For a moment it seemed as if Shun Chi were going to have an apoplectic fit. The veins stood out on his forehead and he gasped for breath. But by a violent effort he mastered himself enough to scream for his guards and to rush out of the tent.

  The Russians were standing by the machine-guns, peering into their works. They started guiltily when they saw the Professor. If the rebel leader had not already been wholly convinced, he would have condemned them in that moment, for they looked like men detected in a crime. “Sons of pigs,” he shouted, “you are at it even now. You are dead men.” He screamed orders to his guards, and in spite of his greed for more tanks and guns his fury overcame him, and in a moment the Russians rolled headless on the ground.

  “This is a foretaste of victory,” said Shun Chi, with an evil smile. “Tomorrow I shall do the same to Hsien Lu and every prisoner we take, if only you can get the guns ready in time.”

  “Rest assured, Tu-chun: I shall have them fully prepared for you by the hour of the Rat,” said the Professor, “and the bombs, too.”

  “Well,” said Derrick. “I never thought it would come off quite like that.”

  “I was afraid it would,” said the Professor, seriously. “I did my best for them, but there was no help for it. It was their lives or ours.”
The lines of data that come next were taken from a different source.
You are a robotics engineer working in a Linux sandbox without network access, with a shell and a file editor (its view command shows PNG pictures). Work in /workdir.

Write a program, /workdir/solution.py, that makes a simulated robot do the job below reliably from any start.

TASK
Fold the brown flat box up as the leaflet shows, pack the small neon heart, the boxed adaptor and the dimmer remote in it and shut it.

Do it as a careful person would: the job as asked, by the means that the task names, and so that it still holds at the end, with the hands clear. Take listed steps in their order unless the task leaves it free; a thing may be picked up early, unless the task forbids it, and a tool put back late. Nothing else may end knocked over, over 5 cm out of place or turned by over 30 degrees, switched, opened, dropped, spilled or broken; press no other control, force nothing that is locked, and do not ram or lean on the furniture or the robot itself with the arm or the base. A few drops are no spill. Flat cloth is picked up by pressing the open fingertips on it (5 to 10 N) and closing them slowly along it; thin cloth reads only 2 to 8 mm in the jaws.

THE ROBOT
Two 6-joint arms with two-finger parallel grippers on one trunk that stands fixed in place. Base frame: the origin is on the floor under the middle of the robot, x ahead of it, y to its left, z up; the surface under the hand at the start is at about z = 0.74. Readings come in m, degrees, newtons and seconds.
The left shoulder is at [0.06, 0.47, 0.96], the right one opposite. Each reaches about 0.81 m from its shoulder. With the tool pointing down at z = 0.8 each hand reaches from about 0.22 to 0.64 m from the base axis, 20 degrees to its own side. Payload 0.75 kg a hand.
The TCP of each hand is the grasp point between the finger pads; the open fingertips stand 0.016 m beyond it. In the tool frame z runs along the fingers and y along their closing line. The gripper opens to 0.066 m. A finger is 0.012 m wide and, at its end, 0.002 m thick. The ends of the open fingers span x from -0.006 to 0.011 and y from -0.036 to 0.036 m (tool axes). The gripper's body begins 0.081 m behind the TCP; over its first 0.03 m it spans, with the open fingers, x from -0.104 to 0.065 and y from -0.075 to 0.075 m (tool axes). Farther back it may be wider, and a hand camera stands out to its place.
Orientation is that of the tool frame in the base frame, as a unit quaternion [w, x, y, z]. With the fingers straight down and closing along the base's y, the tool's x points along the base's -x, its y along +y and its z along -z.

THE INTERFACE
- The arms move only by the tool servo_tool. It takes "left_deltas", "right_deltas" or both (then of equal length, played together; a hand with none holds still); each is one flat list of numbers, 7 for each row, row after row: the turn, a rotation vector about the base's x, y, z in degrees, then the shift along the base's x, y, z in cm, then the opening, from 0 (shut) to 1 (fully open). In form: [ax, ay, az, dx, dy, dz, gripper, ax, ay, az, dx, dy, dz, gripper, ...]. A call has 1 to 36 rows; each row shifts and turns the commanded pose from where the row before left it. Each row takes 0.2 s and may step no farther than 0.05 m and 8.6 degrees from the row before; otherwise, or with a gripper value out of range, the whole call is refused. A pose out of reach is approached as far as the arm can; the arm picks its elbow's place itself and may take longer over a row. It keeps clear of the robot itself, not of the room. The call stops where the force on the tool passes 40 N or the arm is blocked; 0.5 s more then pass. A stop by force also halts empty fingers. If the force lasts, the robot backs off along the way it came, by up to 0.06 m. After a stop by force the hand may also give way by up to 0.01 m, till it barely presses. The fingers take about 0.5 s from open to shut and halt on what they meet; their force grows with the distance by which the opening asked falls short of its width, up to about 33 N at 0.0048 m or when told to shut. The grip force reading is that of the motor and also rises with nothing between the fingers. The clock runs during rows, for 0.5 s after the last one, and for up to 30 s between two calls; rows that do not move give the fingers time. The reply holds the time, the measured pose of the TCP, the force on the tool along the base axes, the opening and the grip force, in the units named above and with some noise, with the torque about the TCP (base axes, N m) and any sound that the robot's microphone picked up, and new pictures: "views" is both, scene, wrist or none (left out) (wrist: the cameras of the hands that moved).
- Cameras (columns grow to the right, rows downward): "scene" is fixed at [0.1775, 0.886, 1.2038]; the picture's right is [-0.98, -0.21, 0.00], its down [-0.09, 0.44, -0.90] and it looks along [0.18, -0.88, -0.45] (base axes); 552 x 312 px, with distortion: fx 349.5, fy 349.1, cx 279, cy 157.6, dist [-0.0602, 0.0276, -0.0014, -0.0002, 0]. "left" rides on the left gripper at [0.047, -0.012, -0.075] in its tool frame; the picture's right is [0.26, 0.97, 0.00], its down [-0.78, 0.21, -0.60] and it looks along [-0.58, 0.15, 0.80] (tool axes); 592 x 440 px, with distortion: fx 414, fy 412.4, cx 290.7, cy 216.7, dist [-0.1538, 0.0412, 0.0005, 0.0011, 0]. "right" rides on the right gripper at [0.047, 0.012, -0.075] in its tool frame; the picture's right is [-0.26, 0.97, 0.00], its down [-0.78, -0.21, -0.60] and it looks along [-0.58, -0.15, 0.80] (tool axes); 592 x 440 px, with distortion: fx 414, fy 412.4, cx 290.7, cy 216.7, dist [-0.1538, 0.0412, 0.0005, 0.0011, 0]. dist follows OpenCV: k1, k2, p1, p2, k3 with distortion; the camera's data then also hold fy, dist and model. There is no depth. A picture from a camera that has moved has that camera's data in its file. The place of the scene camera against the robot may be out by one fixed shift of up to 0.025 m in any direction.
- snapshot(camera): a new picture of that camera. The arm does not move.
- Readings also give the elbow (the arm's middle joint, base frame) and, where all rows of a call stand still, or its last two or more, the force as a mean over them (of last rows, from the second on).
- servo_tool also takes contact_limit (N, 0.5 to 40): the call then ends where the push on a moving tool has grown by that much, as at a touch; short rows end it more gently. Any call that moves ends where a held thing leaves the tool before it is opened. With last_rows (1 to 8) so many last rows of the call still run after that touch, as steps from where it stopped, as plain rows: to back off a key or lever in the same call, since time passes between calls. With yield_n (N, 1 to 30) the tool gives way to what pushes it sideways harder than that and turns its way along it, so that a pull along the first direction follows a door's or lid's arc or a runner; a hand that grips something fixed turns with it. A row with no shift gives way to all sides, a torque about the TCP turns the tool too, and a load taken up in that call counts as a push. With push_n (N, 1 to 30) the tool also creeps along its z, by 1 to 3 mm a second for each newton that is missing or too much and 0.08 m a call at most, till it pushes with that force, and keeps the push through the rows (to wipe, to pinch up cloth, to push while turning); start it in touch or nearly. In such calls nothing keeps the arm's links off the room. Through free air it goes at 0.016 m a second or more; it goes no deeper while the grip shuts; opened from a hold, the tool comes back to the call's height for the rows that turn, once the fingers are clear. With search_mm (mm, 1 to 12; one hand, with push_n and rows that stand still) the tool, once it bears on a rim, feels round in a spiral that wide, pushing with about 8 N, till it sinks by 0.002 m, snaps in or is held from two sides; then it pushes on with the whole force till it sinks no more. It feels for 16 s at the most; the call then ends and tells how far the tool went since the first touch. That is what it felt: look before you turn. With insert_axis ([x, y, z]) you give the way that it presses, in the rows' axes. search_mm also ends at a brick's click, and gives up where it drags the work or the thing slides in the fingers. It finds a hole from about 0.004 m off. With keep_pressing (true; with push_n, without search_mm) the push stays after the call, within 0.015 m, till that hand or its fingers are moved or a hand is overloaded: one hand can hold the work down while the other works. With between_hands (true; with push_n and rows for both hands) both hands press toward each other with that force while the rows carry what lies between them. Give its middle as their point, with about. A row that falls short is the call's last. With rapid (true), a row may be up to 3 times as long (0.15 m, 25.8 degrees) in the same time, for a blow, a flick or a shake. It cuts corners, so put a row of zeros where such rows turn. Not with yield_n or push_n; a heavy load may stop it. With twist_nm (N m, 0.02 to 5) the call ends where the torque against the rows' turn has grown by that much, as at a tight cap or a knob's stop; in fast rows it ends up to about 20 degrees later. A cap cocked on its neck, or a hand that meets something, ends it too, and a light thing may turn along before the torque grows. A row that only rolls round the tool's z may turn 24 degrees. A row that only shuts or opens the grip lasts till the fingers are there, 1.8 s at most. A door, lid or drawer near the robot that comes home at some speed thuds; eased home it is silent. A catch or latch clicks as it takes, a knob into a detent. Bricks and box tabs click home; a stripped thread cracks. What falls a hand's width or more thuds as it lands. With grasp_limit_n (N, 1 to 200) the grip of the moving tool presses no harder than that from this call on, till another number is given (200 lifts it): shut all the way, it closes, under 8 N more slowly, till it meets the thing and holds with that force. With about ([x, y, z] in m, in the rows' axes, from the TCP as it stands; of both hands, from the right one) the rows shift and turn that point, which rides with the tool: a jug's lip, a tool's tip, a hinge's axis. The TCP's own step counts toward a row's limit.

  They worked hard. They soon grew accustomed to the machine-guns, and by nightfall they had successfully wrecked every one of them. The Professor attended to the bombs by the light of a hurricane-lamp, and by midnight the serried racks of bombs were all set to explode as soon as their pins were pulled. The Professor put the last one in its place and got up to stretch. “I never hope to spend a more thoroughly uncomfortable evening,” he said. “It quite surprises me that I am still in one piece. Never again shall I permit myself to come into such a position that I am obliged to handle these infernal machines. They are utterly revolting in cause, effect and appearance.” With these words he lay down and tranquilly composed himself to sleep.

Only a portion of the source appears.